Solistische Aufgaben kleineren Umfangs sollen nach Möglichkeit nicht vom Chorleiter vergeben werden, sondern unter Nutzung des Selbstbestimmungsrechtes innerhalb der Stimmgruppen abgesprochen werden (für größere solistische Aufgaben ist diese Vorgangsweise ohnehin verpflichtend). Nur so ist gewährleistet, dass alle Sängerinnen und Sänger einer Stimmgruppe, unabhängig von ihrer stimmlichen und musikalischen Eignung, gleichmäßig oft solistisch hervortreten können. Außerdem wird der Chorleiter dadurch zu erhöhter Konzentration angehalten, da er ja erst beim jeweiligen Einsatzton erfährt, wer ein bestimmtes Solo singt.

 

§ 20 Periodische Eignungsprüfung des Chorleiters

Mindestens einmal pro Vierteljahr setzt der Chor ohne Wissen des Chorleiters eine so genannte Extremprobe an; diese dient der regelmäßigen charakterlichen und fachlichen Weiterentwicklung des Chorleiters sowie seiner fortlaufenden Schulung im Umgang mit Extremsituationen.
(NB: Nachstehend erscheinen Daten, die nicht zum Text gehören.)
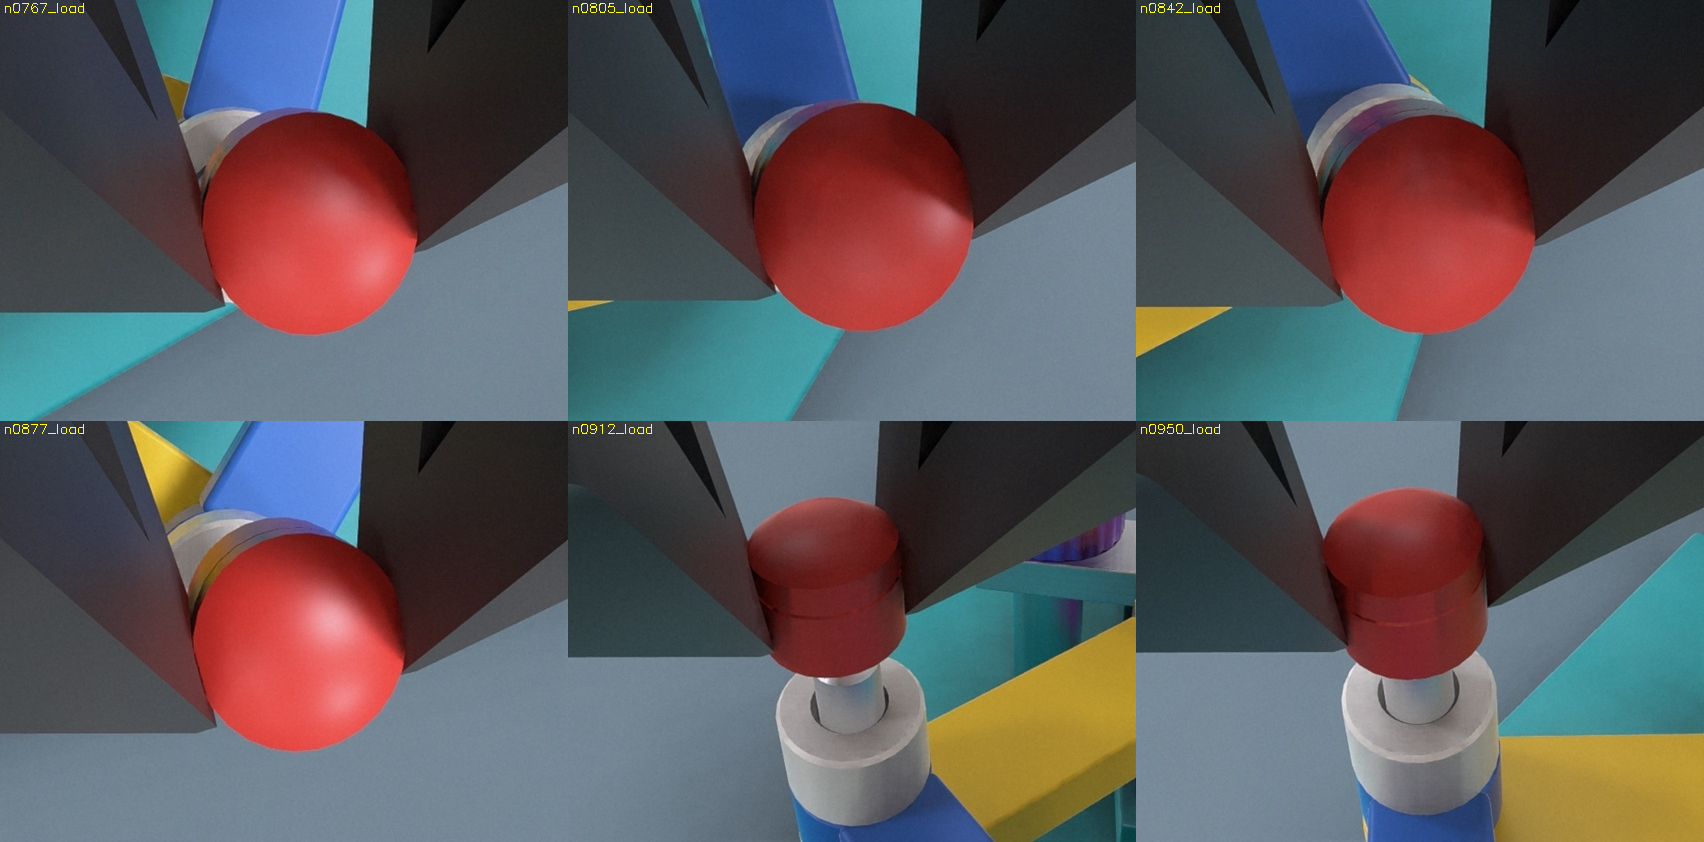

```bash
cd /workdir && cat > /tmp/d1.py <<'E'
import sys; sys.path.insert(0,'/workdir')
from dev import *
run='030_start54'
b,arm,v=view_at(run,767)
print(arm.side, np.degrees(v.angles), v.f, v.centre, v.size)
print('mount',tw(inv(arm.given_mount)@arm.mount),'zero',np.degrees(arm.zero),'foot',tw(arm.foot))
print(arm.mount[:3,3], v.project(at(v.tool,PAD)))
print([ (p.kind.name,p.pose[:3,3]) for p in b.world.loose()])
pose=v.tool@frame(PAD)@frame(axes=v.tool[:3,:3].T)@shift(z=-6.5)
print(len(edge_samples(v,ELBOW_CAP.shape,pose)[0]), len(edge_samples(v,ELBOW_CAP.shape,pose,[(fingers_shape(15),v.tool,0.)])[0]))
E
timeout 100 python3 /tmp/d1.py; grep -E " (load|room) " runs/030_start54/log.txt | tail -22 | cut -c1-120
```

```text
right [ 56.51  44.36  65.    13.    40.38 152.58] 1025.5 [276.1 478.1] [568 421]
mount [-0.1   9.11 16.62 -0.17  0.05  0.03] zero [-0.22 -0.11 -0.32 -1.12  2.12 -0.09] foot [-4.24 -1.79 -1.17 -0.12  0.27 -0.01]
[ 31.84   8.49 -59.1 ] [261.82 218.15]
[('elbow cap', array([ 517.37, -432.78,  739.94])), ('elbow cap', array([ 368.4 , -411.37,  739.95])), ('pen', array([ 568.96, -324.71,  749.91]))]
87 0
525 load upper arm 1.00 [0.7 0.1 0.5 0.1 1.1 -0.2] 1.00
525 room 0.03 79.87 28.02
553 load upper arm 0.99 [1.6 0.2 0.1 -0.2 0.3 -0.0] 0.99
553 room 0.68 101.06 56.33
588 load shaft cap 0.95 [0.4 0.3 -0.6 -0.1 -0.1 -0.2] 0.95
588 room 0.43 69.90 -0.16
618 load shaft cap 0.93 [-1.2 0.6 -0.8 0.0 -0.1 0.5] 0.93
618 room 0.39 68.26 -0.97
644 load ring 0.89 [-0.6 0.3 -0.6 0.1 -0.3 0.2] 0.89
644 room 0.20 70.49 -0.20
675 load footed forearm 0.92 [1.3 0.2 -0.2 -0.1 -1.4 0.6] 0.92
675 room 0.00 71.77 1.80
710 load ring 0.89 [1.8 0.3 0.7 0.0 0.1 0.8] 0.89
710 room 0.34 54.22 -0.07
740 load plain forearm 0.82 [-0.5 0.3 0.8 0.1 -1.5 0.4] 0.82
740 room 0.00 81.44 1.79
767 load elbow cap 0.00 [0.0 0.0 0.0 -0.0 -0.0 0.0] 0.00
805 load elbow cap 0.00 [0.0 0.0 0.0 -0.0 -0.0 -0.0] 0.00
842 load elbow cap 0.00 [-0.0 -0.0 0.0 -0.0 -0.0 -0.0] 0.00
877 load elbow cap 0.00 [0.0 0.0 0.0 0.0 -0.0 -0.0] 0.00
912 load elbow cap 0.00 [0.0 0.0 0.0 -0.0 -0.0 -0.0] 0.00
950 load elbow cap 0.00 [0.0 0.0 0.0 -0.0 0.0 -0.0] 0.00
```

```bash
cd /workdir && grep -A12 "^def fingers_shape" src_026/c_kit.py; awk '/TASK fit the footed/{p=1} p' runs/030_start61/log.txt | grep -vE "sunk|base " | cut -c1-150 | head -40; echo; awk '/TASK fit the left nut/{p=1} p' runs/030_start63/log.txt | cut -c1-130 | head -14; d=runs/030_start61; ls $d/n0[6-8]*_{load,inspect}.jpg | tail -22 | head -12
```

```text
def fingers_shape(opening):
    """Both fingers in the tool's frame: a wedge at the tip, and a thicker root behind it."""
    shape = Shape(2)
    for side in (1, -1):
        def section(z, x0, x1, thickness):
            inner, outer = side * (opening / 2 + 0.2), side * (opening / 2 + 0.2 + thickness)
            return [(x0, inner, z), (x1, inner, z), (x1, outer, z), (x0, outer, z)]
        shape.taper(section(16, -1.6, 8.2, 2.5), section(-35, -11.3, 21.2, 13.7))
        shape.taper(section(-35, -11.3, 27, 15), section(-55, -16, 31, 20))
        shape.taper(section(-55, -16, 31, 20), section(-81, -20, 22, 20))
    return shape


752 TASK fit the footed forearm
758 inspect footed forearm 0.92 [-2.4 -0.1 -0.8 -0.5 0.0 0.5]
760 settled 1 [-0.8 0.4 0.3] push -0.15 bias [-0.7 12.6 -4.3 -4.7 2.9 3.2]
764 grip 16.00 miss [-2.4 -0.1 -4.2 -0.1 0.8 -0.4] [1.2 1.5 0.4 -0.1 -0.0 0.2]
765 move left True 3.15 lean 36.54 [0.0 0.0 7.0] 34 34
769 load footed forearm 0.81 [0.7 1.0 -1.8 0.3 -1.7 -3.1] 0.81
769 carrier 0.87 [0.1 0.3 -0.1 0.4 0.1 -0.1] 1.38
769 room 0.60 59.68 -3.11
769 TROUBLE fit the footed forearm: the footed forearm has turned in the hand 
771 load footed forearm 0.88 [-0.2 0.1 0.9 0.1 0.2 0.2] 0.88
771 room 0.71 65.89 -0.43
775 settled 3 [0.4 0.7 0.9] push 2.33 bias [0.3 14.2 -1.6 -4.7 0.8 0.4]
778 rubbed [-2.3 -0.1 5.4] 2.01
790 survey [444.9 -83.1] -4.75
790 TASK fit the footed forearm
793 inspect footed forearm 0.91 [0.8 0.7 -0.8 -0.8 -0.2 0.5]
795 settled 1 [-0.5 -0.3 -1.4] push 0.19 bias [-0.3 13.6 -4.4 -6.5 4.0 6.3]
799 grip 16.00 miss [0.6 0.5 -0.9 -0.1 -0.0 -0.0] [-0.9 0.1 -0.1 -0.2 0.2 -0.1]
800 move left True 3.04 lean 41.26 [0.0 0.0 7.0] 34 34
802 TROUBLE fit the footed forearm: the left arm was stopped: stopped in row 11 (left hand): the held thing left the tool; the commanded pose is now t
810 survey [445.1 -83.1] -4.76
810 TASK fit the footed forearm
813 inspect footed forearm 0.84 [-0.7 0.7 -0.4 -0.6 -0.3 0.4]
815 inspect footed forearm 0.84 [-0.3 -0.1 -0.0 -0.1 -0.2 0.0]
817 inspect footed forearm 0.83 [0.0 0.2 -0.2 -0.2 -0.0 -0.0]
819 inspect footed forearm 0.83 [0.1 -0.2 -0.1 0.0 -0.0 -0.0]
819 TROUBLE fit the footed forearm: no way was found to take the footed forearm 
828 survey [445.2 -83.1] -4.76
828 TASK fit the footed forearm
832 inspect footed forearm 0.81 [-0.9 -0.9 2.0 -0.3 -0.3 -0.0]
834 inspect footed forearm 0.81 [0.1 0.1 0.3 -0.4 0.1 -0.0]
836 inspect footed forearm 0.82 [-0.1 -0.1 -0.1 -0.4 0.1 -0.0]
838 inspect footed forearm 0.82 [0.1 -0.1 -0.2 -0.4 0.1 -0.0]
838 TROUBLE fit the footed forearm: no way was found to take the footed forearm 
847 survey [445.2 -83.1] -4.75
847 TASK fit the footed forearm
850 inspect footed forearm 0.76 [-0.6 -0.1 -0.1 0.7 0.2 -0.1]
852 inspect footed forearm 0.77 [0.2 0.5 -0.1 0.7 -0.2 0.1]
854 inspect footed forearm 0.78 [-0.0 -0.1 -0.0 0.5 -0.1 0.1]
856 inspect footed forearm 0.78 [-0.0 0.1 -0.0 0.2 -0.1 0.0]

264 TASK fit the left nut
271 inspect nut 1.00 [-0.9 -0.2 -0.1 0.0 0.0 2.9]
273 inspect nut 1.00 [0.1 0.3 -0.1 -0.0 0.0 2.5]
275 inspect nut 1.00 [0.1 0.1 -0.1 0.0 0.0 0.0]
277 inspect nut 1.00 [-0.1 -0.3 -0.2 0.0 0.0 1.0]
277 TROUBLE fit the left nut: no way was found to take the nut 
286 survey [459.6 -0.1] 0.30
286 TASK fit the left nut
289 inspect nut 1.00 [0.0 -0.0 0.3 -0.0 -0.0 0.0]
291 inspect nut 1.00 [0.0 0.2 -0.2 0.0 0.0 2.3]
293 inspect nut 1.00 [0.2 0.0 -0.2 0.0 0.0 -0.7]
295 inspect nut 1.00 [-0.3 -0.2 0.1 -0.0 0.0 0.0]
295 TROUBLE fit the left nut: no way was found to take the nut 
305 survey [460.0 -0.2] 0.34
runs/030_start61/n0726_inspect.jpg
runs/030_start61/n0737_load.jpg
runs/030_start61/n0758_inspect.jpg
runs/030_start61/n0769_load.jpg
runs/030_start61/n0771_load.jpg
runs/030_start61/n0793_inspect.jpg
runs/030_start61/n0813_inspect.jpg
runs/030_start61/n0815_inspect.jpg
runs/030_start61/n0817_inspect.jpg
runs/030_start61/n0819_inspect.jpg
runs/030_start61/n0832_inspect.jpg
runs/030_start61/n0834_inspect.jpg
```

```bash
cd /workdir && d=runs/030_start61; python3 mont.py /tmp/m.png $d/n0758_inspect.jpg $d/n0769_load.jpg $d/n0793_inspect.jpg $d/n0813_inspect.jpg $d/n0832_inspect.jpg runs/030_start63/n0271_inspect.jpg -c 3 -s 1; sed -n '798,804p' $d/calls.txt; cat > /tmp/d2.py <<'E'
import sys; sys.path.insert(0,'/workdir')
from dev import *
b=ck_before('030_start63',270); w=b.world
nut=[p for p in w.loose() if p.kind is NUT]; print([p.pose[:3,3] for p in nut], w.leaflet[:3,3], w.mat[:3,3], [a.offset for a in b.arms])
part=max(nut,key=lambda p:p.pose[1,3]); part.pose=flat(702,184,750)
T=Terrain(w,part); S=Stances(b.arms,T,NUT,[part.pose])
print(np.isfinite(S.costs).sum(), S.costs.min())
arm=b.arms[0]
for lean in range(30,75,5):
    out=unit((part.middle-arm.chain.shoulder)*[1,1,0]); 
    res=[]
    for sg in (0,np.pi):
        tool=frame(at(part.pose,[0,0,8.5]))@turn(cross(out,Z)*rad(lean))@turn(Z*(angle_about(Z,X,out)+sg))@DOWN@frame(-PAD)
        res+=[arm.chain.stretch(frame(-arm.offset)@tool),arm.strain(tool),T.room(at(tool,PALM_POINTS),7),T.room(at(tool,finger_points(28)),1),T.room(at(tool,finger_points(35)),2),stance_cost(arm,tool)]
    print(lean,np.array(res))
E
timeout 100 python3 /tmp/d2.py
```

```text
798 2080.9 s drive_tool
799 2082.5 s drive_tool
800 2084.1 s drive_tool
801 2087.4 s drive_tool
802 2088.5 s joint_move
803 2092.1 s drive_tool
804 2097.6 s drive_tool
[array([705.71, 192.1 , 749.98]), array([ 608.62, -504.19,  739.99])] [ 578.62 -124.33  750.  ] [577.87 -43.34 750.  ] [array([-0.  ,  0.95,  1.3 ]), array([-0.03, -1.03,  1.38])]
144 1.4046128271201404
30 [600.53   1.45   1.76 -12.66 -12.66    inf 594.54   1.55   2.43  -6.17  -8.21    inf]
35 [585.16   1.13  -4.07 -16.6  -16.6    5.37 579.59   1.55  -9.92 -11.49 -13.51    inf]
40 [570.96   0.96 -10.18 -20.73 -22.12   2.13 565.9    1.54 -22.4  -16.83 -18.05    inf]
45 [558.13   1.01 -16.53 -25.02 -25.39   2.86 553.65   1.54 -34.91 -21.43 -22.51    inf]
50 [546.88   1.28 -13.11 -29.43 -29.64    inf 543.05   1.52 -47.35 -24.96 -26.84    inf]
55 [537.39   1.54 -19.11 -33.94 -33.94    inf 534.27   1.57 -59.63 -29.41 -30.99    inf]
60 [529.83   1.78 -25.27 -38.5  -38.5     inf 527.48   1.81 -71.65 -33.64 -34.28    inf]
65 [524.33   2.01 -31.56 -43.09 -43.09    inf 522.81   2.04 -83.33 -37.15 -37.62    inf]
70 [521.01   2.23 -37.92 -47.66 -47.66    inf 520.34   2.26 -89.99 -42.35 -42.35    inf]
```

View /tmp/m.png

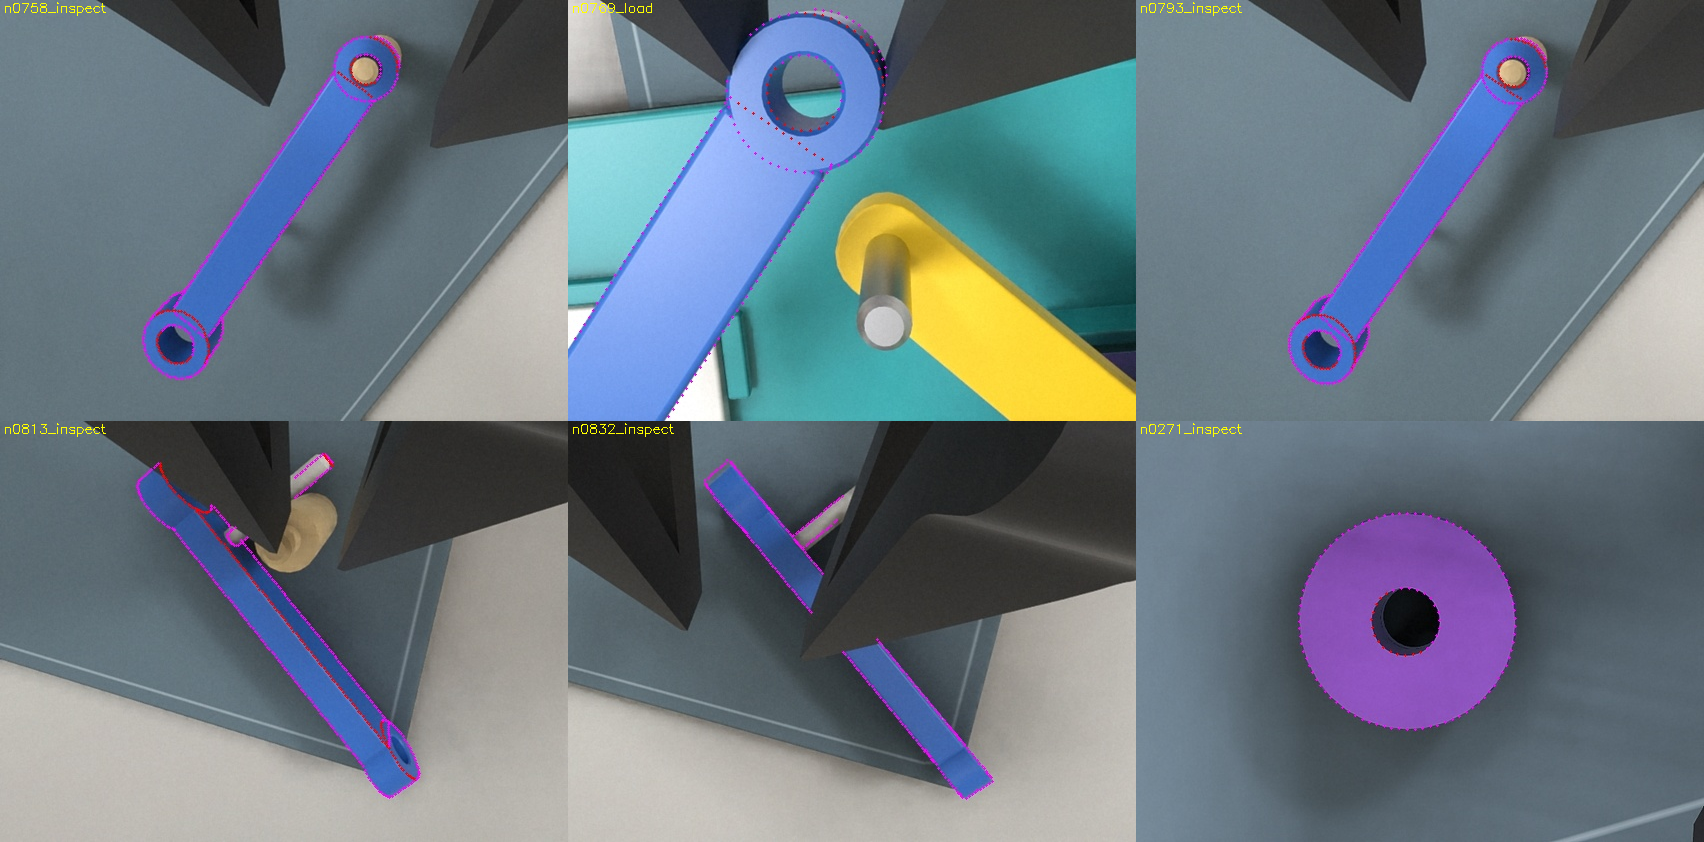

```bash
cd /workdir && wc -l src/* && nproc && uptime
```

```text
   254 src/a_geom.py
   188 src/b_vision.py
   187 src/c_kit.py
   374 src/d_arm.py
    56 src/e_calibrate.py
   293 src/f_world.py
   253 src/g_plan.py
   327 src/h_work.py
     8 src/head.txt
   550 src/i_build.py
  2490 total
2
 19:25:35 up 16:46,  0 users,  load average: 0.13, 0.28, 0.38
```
In der letzten regulären Probe vor der fälligen Extremprobe werden durch das Los mindestens 20 Freiwillige bestimmt, die beim nächsten Probentermin verbindlich nicht erscheinen; nur so können die für die Entwicklung des Dirigenten nötigen didaktischen und psychologischen Bedingungen wirklichkeitsgetreu simuliert werden. Über das Verhalten des Chorleiters während der Extremprobe erstellen die nicht anwesenden Chorsänger ein Gutachten, das im folgenden Quartal bis zur nächsten Extremprobe als Grundlage für die Kommunikation mit dem Chorleiter dient.